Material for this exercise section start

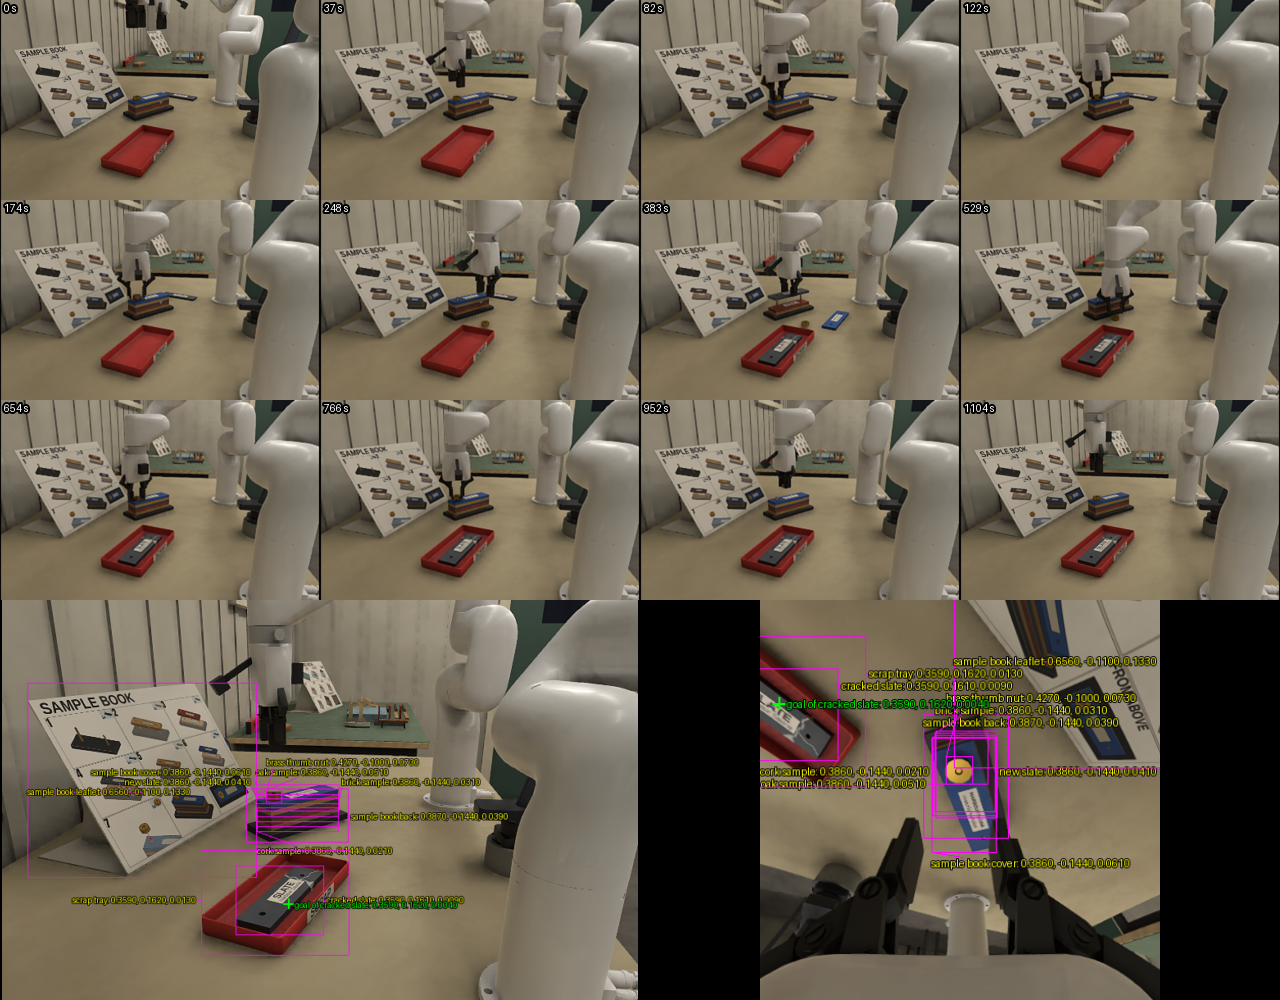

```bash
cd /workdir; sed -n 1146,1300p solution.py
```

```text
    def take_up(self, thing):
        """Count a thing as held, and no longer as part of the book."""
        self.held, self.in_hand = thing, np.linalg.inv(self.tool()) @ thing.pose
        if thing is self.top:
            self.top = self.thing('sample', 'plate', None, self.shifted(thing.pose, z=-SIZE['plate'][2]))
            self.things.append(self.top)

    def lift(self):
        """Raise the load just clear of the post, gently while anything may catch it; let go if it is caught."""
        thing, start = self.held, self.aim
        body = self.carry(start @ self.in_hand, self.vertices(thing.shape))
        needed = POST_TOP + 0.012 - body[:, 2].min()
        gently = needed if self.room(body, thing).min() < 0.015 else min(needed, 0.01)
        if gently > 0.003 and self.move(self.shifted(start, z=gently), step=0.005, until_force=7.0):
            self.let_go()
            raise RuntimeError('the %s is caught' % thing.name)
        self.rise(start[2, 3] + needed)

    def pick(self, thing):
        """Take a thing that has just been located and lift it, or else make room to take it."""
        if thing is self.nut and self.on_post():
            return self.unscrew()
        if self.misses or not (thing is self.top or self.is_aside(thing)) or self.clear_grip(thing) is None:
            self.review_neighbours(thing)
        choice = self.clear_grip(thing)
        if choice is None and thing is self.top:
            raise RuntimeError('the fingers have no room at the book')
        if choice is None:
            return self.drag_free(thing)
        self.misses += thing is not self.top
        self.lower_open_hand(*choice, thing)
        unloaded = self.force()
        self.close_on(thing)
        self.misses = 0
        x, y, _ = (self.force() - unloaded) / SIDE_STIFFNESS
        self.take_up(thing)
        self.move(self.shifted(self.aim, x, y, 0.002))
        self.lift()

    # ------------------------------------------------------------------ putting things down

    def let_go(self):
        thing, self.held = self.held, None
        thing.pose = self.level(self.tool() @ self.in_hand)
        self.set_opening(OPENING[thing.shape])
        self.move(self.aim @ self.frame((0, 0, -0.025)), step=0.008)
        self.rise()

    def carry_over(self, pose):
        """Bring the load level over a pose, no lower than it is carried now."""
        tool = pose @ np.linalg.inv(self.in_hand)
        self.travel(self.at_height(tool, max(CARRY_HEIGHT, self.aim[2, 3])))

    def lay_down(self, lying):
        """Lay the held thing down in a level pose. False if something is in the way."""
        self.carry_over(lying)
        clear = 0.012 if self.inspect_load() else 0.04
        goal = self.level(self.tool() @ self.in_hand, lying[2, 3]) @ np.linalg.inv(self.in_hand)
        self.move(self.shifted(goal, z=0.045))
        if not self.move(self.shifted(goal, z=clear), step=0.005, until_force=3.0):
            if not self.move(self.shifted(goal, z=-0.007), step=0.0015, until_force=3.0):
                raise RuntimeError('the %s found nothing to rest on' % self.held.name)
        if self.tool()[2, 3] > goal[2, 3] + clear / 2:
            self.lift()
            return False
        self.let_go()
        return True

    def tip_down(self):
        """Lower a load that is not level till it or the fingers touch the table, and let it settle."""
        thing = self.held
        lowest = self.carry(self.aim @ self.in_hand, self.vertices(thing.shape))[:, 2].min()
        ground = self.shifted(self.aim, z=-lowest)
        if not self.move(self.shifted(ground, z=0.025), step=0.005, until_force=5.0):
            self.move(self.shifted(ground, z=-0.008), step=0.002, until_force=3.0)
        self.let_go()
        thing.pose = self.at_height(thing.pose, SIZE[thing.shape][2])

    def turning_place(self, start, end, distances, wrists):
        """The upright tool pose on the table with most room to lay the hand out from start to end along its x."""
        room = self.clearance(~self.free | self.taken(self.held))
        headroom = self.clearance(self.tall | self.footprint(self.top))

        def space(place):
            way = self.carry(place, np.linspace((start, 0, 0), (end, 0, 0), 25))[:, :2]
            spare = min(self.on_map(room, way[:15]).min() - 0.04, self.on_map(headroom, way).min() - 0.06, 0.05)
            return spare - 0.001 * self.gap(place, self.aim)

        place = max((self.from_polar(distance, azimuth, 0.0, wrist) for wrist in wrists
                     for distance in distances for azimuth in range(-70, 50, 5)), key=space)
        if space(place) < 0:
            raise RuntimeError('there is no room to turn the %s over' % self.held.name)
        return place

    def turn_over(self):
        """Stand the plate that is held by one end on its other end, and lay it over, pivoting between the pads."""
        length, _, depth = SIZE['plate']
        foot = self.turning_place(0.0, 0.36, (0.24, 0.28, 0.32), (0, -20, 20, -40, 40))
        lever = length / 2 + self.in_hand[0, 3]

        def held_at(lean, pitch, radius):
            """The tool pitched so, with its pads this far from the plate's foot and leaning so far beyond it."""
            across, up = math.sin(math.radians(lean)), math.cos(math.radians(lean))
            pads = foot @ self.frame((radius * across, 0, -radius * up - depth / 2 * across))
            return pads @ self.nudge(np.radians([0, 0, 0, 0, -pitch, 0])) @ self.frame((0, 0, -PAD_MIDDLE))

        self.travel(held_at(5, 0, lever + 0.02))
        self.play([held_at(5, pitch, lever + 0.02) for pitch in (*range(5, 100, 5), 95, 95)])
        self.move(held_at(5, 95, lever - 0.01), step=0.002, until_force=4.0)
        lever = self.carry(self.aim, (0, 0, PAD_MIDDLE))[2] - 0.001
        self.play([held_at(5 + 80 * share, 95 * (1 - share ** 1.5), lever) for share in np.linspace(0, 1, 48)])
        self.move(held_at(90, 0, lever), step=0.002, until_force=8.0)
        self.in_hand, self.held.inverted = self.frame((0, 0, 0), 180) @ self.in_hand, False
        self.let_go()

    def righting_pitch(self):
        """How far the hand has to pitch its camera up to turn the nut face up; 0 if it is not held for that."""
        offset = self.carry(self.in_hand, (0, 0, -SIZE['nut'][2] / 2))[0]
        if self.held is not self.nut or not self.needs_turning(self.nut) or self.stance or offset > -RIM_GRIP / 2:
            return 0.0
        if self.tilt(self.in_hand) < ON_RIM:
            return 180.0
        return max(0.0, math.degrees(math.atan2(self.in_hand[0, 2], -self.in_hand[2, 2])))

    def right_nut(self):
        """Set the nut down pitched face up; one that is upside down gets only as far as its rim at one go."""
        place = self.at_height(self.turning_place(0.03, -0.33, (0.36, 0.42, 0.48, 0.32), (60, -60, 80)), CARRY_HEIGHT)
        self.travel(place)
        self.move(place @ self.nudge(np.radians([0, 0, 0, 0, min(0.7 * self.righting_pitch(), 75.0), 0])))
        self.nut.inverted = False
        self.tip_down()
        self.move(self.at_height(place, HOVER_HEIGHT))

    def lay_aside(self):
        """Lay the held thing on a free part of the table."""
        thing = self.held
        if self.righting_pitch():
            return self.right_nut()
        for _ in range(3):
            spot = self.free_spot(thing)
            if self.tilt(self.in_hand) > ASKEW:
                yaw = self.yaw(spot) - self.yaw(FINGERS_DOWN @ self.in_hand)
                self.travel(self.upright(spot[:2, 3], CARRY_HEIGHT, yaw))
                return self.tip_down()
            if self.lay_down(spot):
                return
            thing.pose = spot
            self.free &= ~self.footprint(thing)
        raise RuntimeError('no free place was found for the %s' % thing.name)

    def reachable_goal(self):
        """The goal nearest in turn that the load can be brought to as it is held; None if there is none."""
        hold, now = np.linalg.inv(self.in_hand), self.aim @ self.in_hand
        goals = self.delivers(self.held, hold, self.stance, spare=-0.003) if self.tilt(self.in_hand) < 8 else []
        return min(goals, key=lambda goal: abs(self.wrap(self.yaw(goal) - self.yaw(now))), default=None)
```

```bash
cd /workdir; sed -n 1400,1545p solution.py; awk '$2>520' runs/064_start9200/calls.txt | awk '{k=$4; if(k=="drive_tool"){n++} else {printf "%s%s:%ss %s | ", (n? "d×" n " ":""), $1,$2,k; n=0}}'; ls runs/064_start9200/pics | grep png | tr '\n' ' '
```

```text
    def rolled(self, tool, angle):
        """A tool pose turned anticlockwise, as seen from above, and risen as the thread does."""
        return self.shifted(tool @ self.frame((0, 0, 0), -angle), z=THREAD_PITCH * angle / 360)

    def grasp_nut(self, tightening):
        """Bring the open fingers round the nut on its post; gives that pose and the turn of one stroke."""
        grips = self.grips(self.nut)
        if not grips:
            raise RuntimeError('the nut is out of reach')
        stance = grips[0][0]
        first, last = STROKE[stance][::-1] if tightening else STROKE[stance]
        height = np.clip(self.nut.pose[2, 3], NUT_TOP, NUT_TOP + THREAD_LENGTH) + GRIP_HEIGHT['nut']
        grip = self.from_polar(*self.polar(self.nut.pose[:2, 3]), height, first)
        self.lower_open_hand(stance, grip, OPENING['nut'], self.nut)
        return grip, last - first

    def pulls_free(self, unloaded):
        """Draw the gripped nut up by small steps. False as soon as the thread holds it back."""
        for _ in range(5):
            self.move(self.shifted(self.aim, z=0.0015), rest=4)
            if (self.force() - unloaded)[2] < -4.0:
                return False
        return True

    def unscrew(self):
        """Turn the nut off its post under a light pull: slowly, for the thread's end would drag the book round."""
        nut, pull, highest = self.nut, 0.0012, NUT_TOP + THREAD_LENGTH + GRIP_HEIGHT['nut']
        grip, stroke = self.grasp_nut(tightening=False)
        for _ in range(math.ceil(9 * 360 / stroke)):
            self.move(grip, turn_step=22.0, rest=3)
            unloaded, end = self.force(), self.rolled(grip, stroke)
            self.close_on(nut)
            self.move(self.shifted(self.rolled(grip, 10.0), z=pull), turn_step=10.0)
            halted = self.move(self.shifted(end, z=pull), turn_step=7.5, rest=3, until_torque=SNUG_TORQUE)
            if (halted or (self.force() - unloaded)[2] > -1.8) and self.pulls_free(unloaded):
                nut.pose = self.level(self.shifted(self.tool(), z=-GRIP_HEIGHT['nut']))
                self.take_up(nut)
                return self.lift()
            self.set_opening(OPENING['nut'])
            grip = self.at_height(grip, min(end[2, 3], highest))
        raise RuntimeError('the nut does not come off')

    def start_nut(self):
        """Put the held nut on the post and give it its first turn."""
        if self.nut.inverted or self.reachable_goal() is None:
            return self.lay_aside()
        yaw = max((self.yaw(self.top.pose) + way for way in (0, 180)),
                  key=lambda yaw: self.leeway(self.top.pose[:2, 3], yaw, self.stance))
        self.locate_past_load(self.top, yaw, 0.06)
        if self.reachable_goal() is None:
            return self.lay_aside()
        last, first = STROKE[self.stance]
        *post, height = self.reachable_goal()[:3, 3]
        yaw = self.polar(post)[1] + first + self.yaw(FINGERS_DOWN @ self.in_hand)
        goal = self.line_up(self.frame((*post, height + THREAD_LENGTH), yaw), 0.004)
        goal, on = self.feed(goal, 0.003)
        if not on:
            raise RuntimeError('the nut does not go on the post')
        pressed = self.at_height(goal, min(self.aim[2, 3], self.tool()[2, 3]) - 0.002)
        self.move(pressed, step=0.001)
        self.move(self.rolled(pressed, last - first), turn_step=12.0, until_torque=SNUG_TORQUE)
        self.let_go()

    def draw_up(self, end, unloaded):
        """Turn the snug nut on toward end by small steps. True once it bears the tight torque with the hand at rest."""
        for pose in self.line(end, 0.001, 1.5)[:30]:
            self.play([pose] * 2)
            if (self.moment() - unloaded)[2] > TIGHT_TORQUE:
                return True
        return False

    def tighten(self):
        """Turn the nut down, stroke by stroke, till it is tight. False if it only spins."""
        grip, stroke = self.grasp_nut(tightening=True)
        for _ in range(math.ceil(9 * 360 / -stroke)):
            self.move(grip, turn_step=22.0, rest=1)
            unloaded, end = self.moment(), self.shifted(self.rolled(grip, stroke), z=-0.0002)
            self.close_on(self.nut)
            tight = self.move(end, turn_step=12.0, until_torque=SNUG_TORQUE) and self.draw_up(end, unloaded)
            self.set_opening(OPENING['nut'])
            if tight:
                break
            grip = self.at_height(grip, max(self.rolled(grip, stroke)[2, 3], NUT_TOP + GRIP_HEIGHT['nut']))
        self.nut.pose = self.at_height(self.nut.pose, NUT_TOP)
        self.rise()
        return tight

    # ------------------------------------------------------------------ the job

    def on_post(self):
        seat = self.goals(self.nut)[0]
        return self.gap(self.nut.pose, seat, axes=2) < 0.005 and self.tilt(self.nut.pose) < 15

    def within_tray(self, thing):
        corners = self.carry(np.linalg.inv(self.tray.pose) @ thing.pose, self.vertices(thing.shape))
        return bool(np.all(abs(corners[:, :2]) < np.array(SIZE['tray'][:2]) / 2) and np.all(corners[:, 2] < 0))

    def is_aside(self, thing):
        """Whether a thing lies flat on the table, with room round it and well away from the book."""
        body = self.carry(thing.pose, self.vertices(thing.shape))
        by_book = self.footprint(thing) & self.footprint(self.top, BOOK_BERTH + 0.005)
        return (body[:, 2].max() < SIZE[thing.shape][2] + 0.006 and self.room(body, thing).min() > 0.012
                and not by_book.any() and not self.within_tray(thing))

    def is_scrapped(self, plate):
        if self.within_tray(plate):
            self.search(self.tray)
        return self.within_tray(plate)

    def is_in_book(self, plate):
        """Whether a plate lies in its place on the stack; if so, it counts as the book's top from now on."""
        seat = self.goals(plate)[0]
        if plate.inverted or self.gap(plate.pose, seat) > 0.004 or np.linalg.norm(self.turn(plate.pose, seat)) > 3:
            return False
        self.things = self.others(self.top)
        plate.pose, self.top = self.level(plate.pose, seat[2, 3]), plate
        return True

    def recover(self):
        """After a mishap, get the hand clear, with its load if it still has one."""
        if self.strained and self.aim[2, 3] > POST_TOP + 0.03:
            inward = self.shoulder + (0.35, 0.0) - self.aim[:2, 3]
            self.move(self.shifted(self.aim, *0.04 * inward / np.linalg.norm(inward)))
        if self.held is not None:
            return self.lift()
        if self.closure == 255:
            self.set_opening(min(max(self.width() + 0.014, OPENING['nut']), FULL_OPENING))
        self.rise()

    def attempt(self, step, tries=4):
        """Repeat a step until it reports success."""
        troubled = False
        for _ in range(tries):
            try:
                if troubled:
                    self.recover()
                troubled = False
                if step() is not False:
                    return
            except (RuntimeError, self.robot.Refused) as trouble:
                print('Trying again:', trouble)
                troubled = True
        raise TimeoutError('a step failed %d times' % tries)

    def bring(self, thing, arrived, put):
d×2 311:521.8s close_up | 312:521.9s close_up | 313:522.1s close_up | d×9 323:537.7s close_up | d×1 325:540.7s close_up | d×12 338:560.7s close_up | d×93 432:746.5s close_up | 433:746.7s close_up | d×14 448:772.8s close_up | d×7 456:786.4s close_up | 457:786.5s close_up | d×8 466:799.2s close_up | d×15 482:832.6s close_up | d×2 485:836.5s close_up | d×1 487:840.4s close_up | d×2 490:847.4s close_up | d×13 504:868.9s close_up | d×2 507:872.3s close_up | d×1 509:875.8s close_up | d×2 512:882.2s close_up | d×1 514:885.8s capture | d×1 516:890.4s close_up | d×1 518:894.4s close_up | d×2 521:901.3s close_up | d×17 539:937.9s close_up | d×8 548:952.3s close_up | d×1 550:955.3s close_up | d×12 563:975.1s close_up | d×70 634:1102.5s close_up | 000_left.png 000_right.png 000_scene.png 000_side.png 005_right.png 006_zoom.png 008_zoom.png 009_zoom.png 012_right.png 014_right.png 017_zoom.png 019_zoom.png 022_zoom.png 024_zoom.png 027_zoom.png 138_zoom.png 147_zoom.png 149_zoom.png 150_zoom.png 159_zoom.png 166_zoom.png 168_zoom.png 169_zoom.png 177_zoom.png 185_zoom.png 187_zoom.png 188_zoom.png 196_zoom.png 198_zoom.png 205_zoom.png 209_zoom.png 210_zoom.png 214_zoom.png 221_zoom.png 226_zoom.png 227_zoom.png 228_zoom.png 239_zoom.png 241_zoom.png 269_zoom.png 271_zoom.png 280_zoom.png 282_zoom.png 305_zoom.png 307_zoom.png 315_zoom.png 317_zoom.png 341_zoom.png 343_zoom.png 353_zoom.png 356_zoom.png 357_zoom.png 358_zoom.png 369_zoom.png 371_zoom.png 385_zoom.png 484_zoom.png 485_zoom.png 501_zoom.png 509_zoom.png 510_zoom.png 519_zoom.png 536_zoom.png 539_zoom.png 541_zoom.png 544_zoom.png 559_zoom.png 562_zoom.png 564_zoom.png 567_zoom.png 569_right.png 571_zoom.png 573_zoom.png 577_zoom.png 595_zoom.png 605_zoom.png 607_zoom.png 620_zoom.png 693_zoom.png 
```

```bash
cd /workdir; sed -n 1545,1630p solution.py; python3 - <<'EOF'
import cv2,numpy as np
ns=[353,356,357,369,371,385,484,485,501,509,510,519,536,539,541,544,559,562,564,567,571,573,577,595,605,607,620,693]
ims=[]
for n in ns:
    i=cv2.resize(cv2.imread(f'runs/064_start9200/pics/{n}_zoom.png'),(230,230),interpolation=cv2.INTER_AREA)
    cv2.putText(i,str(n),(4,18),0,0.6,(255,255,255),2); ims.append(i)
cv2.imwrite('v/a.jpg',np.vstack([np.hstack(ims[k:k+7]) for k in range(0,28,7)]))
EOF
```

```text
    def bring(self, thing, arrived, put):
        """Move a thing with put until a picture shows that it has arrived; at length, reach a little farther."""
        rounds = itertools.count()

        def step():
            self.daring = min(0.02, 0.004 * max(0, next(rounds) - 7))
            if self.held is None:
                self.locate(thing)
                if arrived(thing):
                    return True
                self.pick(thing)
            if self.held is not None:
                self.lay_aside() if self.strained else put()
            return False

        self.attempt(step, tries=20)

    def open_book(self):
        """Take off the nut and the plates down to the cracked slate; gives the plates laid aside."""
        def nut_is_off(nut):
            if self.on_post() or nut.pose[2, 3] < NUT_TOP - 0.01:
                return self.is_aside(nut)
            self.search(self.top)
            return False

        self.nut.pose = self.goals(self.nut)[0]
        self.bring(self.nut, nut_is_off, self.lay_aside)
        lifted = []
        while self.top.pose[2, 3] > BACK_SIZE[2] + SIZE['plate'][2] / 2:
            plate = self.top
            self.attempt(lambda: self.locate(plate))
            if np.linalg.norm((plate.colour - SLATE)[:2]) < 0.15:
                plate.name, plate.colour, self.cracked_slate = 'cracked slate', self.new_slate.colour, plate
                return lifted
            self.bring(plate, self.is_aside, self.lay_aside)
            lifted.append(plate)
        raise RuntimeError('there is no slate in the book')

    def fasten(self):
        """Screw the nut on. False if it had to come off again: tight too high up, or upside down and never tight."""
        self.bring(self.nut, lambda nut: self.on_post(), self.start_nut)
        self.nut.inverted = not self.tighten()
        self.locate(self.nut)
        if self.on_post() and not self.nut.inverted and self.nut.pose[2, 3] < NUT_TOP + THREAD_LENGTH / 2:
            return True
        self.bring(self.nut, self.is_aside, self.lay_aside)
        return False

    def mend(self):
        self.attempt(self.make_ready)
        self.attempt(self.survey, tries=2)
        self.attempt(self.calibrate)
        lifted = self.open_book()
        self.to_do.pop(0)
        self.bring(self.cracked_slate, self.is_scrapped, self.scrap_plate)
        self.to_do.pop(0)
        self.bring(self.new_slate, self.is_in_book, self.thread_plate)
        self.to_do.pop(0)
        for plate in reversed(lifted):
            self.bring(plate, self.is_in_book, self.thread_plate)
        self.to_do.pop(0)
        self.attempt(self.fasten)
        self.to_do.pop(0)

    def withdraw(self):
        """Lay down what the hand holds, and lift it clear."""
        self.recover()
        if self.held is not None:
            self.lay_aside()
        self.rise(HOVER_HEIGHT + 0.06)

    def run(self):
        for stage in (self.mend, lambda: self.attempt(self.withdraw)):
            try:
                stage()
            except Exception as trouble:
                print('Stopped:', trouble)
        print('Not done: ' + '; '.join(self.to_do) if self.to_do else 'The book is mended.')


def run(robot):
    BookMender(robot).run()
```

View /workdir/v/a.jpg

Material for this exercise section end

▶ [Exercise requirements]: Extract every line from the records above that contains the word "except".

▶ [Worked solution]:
            except (RuntimeError, self.robot.Refused) as trouble:
            except Exception as trouble:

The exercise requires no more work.